C’est reparti pour les 8 derniers kms, je sais qu’il va encore y avoir une bonne montée dixit un coureur que j’ai croisé. Mais sur 150 mètres, qu’il m’a dit. J’ai un bon moral car super content d’être avec Matthieu. Je lui avais demandé et il est là. C’est vraiment génial de pouvoir compter sur lui pour ce final. Je suis devant pour donner le rythme, on marche très souvent et court un peu. Il me passe dans la montée pour m’aider, elle fait plus de 150 m, quasiment 1 km. En fait c’est 150 mètres …. de dénivelé positif (re-re-gloups). Elle devrait être facile en temps normal mais là …. grâce à Matthieu je tiens le rythme. Trop fort mon coach, il sait dire les mots au bon moment pour encourager, pas trop, juste ce qu’il faut.

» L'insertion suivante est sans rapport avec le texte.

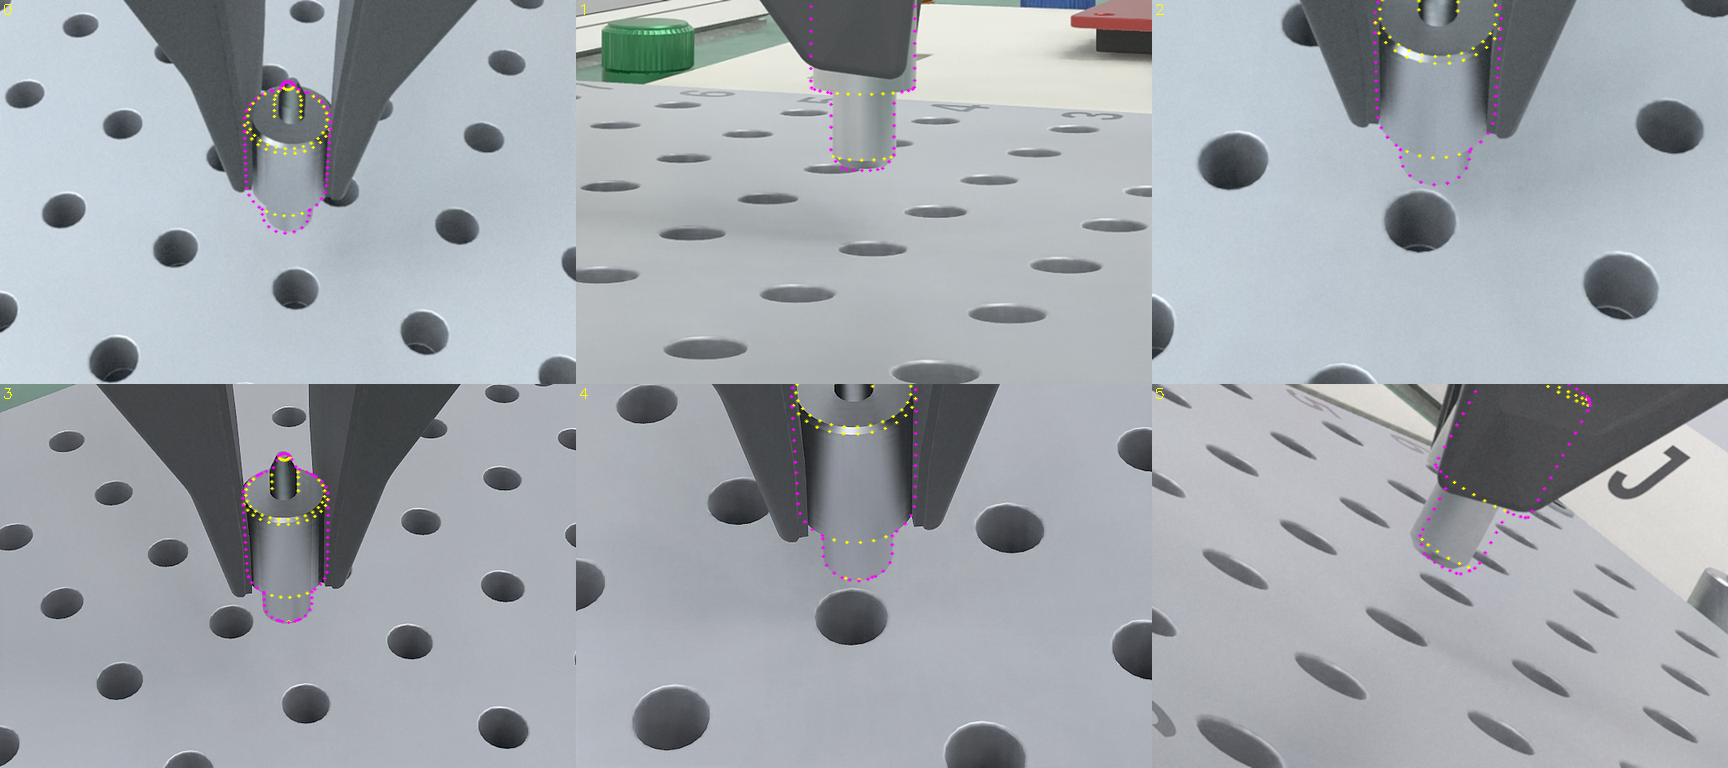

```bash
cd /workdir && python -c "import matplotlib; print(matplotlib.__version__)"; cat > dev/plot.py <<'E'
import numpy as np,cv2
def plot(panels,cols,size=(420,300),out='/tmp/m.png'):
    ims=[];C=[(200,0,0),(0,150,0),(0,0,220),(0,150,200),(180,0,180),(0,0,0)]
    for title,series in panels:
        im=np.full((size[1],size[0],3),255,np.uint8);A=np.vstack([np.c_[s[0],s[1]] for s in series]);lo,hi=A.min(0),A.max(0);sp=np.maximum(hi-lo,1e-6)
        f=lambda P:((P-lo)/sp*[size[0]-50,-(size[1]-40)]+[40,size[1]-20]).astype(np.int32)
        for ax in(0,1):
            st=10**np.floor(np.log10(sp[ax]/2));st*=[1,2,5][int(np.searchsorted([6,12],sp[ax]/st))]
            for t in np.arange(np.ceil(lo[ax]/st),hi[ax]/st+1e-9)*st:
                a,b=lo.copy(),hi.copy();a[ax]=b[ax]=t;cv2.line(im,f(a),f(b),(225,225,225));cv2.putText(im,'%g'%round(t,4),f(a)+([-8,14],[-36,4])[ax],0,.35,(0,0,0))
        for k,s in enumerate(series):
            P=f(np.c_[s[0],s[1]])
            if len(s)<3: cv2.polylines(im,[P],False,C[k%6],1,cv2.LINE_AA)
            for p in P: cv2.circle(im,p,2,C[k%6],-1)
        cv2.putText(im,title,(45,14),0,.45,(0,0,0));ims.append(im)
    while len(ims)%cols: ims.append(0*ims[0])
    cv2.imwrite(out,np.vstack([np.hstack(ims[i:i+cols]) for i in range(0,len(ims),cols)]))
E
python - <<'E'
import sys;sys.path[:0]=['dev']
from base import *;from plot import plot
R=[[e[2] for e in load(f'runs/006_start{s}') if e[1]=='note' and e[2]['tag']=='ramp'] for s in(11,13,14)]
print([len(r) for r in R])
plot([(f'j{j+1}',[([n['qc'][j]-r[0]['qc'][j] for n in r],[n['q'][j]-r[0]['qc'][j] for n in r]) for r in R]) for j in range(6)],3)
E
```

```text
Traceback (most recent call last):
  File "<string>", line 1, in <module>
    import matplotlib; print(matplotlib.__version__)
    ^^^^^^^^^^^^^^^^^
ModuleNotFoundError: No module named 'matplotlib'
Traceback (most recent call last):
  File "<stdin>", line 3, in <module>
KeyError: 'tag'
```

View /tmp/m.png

3 derniers kms : 2 kms de route et 1km sur la plage. Je marche sur une partie de la route et sur le début de la plage. On se fait doubler par 2 personnes. Mais ça m’est égal, je veux juste finir. Une fois sur la plage Pauline et les enfants sont là. Arthur et Mia courent avec moi jusqu’à l’arrivée. TROP BON, JE L’AI FAIT en 13 H 00 MIN 24 SEC!!!!! 68ième sur 160 finishers. Plus de 40 abandons pendant la course.Une demi heure de moins que ce que j’avais prévu, sur la dernière partie je reprends 23 min grâce à mon super coach du jour.
« Merci d avoir mis toutes ces photos »louisa
« Bravo Jérôme, respect » eric
« Ah ah rha mmmmm » Charlie
« Génial cet article, on vit la course avec vous! » Claire
Quelle épreuve et quelle volonté ! le journal de ta course et les photos sont super. On voit la souffrance, le dépassement mais aussi le rôle décisif de ceux qui encouragent et qui soutiennent. La récupération complète doit prendre plusieurs semaines. Merci pour tout ça
Eh ben, pour queleu’un qui n’aimait pas courir il y a moins de 5 ou 6 ans! Bravo.
Bises.
Super article pour une course gérer admirablement bien! Good work dude!